AB Foods: Raises Profit Forecast

London / UK. (abf) Associated British Foods PLC (ABF) raised the group´s full-year earnings guidance, boosted by accelerated growth at the clothing chain and recovery in its sugar business. AB Foods said in its youngest «Pre Close Period Trading Update» that trading for the group since the half year has been strong resulting in an increase in adjusted operating profit for the second half compared to last year. Although the interest charge will be substantially higher, the company now expects some progress in adjusted earnings for the full year.

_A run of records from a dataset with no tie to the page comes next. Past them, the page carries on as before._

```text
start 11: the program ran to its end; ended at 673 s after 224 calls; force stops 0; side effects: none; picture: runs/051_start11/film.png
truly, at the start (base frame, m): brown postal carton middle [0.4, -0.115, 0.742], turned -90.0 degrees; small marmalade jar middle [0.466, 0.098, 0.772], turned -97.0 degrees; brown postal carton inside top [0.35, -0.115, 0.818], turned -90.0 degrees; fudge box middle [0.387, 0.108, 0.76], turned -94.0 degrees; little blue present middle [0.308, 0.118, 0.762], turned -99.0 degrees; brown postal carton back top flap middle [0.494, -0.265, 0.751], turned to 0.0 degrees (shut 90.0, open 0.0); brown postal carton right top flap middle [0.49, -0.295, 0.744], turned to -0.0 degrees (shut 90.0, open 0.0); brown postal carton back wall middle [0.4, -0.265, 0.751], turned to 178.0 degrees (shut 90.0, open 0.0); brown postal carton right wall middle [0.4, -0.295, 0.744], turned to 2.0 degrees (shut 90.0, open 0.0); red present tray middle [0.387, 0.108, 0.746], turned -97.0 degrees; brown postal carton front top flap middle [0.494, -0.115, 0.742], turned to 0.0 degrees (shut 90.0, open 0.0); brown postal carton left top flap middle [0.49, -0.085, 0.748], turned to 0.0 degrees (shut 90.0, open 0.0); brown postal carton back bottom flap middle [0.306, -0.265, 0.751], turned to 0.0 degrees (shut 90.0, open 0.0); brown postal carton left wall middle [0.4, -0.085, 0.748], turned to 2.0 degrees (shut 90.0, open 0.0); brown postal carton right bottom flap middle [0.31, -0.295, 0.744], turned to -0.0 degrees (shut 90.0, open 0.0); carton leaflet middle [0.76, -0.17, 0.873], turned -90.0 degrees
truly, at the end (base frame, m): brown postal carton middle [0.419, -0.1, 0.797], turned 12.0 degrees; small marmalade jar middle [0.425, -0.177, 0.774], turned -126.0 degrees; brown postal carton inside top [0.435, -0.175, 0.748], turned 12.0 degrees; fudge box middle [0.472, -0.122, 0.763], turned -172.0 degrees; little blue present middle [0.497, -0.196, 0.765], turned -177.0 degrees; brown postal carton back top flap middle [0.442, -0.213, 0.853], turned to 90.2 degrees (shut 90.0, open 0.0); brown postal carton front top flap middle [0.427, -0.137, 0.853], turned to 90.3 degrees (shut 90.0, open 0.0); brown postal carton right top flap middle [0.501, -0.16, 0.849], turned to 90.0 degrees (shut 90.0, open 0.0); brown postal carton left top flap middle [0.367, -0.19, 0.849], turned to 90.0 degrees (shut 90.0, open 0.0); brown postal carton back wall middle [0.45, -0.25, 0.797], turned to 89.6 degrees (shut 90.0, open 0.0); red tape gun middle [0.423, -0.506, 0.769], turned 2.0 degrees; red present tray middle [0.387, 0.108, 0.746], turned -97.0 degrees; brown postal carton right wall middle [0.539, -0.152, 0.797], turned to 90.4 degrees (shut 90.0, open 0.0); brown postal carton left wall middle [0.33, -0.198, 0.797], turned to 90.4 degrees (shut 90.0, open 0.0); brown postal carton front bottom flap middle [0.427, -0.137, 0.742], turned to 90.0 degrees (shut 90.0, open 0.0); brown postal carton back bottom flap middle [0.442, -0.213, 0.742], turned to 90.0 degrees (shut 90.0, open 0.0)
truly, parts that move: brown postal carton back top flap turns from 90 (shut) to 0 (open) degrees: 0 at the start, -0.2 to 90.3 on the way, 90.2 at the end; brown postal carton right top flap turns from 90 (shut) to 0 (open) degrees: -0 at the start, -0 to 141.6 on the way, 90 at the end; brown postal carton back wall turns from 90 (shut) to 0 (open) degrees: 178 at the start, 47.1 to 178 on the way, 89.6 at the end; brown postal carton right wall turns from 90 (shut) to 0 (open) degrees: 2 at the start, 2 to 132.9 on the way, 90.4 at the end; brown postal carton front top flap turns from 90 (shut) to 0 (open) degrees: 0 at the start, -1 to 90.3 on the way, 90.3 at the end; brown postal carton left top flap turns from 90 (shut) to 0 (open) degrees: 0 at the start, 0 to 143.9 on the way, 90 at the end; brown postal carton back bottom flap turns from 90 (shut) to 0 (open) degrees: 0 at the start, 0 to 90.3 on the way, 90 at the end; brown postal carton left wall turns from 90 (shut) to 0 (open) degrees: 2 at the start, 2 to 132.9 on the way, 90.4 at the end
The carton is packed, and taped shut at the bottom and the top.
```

Expenditure on acquisitions in the year, including debt assumed, will amount to some 370 million GBP, primarily comprising the Iberian sugar business, Azucarera Ebro, and a sugar cane farm in Zambia. Proceeds from the disposal of a number of small businesses amounted to 14 million GBP.

Net Debt

Further progress in working capital management in the second half will result in an outflow substantially lower than last year, more than covering the increase in capital expenditure. Advanced consideration of some 120 million GBP has been received in respect of the sale of the Polish sugar business which will complete later this year subject to regulatory clearance. Net debt for the group at the year end is now expected to be close to the level at the half year. The rights issue announced by Illovo in South Africa will complete early in the group´s new financial year which will result in a further reduction in the group´s net debt of some 100 million GBP.

Sugar + Agriculture

Sugar profit will be substantially ahead of last year driven by growth in the EU and Illovo which more than offset losses in China.

In the EU, ABF´s UK and Polish businesses delivered good results with solid operating performances, robust sales, the benefit of a strong Euro and favourable energy costs. ABF acquired Azucarera Ebro, the leading sugar producer in Iberia, in April this year. This was followed by the announcement in August that the company had reached agreement to sell its Polish sugar business, the country´s fourth largest producer, to Pfeifer + Langen Polska S.A. Completion, which is subject to regulatory approval, is expected in late 2009. The combination of ABF´s leading position in the UK with that of Azucarera Ebro in Iberia, together with access to the sugars of the Least Developed Countries provided by Illovo, gives the company a strong presence in the EU market (…).

Grocery

Grocery achieved good revenue and operating profit growth in the second half which was driven by progress in Allied Bakeries, Twinings Ovaltine and ABF´s business in Australia. Performance at ACH (?) in the US has steadily improved during the second half with higher Mazola volumes and the full utilisation of the high priced corn oil contracts that depressed first half profit (…).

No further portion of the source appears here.